Solve for x to determine if the equation has one, none, or infinite solutions

To solve the equation \( 11x = 3(7x - 1) - 10x \), we start by simplifying the right side.

First, distribute the \( 3 \):

\[ 3(7x - 1) = 21x - 3 \]

Now we rewrite the equation:

\[ 11x = 21x - 3 - 10x \]

Combine the \( 21x \) and \( -10x \) on the right side:

\[ 11x = (21x - 10x) - 3 \]

This simplifies to:

\[ 11x = 11x - 3 \]

Next, subtract \( 11x \) from both sides:

\[ 11x - 11x = 11x - 11x - 3 \]

This leads to:

\[ 0 = -3 \]

Since \( 0 = -3 \) is a contradiction, the equation has no solutions.

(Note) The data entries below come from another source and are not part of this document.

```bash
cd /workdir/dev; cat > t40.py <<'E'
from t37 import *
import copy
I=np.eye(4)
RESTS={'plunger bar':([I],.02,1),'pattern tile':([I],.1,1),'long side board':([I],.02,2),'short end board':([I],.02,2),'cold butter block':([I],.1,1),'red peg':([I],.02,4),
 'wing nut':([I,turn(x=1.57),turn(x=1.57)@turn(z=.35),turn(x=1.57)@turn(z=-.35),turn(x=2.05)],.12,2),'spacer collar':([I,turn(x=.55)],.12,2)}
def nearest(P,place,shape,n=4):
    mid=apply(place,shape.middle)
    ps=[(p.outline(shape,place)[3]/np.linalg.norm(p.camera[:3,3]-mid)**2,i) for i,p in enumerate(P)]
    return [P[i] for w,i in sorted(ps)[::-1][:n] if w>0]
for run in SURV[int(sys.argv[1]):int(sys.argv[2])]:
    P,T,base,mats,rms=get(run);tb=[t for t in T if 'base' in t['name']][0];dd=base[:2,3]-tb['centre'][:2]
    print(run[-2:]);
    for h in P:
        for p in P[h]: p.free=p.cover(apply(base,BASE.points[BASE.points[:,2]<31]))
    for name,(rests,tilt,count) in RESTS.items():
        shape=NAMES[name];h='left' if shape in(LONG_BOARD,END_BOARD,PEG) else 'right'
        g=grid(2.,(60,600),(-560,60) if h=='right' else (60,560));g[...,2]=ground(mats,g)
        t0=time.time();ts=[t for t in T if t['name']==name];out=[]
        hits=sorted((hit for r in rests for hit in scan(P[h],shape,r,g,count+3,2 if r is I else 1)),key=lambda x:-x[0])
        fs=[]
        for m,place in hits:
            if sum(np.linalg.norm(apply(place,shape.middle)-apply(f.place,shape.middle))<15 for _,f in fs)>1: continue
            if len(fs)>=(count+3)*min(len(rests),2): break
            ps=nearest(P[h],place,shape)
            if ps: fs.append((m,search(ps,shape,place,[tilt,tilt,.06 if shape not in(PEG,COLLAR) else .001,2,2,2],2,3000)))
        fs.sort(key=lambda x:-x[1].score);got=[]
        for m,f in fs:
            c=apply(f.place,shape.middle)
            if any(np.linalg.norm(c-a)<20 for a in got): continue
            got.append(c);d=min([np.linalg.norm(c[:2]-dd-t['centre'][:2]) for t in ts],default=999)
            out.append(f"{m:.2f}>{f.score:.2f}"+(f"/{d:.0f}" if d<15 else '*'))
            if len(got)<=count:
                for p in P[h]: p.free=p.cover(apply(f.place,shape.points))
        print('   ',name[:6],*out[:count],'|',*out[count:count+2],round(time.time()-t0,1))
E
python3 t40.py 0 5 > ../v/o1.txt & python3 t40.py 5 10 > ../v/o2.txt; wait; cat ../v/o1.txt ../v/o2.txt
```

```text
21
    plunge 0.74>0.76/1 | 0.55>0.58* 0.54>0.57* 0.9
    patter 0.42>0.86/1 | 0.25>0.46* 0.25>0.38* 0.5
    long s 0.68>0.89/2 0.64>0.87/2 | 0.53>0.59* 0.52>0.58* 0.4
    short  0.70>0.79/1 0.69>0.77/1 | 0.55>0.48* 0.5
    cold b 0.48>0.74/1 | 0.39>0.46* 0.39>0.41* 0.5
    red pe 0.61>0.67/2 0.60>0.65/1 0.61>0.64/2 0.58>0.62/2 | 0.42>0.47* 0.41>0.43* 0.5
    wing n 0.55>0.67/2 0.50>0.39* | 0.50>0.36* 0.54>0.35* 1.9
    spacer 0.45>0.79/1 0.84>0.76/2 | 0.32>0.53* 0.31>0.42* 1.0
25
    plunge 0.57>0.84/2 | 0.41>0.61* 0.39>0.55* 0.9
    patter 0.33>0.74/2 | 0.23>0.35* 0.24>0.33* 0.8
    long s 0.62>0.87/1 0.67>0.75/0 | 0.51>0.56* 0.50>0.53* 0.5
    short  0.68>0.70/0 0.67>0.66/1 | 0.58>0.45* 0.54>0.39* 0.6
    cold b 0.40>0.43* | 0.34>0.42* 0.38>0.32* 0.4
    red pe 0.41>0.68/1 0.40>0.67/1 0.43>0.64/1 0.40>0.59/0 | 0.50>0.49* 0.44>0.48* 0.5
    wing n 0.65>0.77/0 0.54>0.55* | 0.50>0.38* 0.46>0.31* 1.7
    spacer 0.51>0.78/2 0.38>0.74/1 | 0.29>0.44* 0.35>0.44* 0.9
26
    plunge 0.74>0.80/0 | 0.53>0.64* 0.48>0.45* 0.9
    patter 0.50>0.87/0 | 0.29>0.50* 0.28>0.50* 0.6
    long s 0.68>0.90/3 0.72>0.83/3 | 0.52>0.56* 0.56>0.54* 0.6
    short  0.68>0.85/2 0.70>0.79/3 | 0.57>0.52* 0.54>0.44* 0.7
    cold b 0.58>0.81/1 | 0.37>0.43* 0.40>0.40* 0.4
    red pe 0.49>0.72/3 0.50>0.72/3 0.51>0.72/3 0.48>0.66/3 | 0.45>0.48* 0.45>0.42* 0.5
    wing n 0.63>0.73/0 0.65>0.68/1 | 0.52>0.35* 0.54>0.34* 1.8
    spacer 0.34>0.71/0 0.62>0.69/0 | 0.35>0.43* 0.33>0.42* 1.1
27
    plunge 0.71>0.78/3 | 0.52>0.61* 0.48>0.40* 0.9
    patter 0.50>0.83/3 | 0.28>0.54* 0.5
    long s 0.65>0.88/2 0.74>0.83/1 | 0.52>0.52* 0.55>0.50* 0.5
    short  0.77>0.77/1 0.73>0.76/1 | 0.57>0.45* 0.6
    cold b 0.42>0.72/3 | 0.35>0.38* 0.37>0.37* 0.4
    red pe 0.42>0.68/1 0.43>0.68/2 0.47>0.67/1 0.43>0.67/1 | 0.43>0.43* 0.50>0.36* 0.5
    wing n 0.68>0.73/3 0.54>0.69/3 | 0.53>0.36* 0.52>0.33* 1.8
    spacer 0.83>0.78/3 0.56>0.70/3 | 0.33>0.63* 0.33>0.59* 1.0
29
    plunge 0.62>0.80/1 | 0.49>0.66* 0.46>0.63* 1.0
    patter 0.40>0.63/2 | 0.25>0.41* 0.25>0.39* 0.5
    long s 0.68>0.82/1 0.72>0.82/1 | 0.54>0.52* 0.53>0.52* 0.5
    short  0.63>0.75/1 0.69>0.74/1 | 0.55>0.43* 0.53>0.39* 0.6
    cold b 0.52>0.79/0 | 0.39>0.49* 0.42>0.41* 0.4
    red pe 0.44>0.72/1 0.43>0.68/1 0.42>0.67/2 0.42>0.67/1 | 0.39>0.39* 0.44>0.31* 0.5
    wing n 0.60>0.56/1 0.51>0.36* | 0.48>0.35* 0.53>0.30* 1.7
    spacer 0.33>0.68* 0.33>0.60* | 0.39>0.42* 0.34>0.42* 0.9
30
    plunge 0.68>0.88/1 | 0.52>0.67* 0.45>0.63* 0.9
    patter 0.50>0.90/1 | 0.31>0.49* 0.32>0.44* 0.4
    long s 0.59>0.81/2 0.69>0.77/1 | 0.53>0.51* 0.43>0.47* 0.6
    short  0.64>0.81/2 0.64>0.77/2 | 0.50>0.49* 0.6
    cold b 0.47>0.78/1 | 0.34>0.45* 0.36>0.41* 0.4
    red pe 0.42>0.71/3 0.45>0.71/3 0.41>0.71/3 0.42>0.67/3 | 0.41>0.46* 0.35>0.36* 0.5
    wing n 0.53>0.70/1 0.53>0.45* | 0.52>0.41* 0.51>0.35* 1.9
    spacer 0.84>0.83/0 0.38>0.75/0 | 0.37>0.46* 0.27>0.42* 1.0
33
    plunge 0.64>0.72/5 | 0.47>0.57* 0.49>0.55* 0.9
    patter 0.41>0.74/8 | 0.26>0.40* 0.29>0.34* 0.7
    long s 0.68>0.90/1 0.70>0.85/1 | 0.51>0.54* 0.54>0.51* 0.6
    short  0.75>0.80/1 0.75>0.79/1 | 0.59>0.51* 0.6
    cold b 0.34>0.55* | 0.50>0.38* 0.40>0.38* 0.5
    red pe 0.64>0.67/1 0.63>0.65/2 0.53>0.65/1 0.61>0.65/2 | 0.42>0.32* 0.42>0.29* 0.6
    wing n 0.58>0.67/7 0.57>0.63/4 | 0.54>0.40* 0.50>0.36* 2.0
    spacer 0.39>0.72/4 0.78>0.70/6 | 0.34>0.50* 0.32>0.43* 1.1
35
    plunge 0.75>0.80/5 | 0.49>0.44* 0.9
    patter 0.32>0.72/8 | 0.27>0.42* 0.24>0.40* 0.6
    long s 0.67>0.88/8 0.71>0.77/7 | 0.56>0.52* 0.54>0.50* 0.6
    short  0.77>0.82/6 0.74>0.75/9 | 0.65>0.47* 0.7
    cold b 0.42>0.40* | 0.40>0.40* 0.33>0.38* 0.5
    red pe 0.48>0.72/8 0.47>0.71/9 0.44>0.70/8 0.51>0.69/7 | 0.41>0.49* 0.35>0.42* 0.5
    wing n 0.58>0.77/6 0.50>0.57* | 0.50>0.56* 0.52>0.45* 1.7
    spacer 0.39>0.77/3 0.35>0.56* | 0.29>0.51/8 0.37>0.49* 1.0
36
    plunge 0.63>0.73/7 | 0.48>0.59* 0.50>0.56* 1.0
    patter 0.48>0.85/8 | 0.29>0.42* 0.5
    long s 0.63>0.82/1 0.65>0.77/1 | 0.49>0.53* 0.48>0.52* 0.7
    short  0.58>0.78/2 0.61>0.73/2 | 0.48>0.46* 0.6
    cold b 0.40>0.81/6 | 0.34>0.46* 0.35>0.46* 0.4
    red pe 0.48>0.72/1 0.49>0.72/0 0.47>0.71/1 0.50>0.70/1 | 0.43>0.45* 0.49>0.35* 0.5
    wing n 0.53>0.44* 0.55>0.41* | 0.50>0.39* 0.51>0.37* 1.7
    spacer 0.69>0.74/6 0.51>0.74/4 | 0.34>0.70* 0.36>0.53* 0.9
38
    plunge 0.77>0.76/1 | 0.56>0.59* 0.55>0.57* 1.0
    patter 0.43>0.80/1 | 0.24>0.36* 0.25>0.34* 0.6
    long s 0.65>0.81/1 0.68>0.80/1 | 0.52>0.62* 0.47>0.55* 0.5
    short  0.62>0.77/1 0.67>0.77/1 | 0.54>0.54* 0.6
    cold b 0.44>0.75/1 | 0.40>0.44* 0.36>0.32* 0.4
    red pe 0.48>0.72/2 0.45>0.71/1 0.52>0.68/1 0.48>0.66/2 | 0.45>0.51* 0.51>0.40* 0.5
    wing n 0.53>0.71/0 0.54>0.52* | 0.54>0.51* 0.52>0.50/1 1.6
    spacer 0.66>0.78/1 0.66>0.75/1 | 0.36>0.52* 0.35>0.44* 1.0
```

Thus, the correct option is:

3. the equation has no solutions.

Solve for x to determine if the equation has one, none, or infinite solutions.
5(2x+2)-4=2x+6

1. the equation has infinite solutions
2. the equation has one solution: x=1
3. the equation has no solutions
4. the equation has one solution: x=0

Let's solve the equation \( 5(2x + 2) - 4 = 2x + 6 \).

First, distribute the \( 5 \) on the left side:

\[ 5 \cdot 2x + 5 \cdot 2 - 4 = 2x + 6 \] \[ 10x + 10 - 4 = 2x + 6 \]

Now simplify the left side:

\[ 10x + 6 = 2x + 6 \]

Next, let's get all terms involving \( x \) on one side and constant terms on the other side by subtracting \( 2x \) from both sides:

\[ 10x - 2x + 6 = 6 \] \[ 8x + 6 = 6 \]

Now, subtract \( 6 \) from both sides:

\[ 8x = 0 \]

Finally, divide both sides by \( 8 \):

\[ x = 0 \]

Since we found a specific value for \( x \) (which is \( 0 \)), the equation has one solution.

Thus, the correct option is:

4. the equation has one solution: x=0.